Lord, my allegiance IS with You. Please help me fight my anxieties and fears. Help me to rest in You, knowing that Your grace is sufficient for all my needs. I wait on You, as the watchmen wait for the dawn. Help me loosen my grasp on this world, even on my own family. My love for them and desire to care for them is nothing compared to Your love for them and ability to care for them. I trust in You.

I have also prayed over and over again these past few days that I might more fully feel His presence. And He answers prayer. I have felt an outpouring of love from the close friends who know what's going on. An kind email full of thoughtfully chosen Bible verses. A phone call offering encouragement and practical information. A surprise visit with a hug, a prayer, and a Bible passage specially marked just for me.
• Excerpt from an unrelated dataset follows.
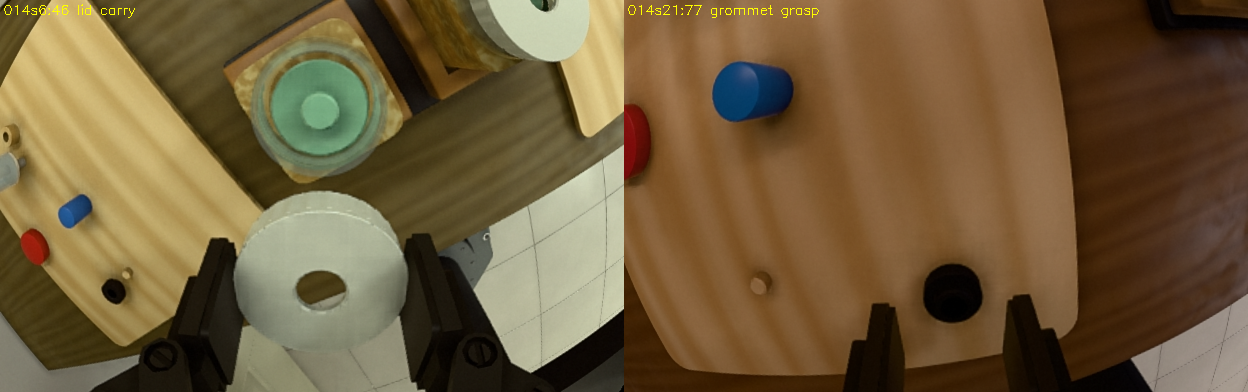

An offer to accompany me to the doctor appointment. And the most heartfelt prayer time I've ever shared with my own mother. These women are speaking with God's words and hugging with God's arms and praying the thoughts on His mind. God's goodness makes me cry even more than my own mortality does. I am blessed beyond belief with the wise and godly women who surround and uplift me and the God who put them in my life.

On a lighter note, it's funny how everything reminds me of breast cancer. Like using a knife to remove all those eyes from the potatoes I was preparing for dinner. Lumpectomy? I was more careful than usual to excise as little healthy potato tissue as possible.

And I'm wondering how God will bless me this time beyond my wildest imaginings and thinking how great it would be to end up not only cancer-free but with really big boobs.
Just throwing the idea out there, God!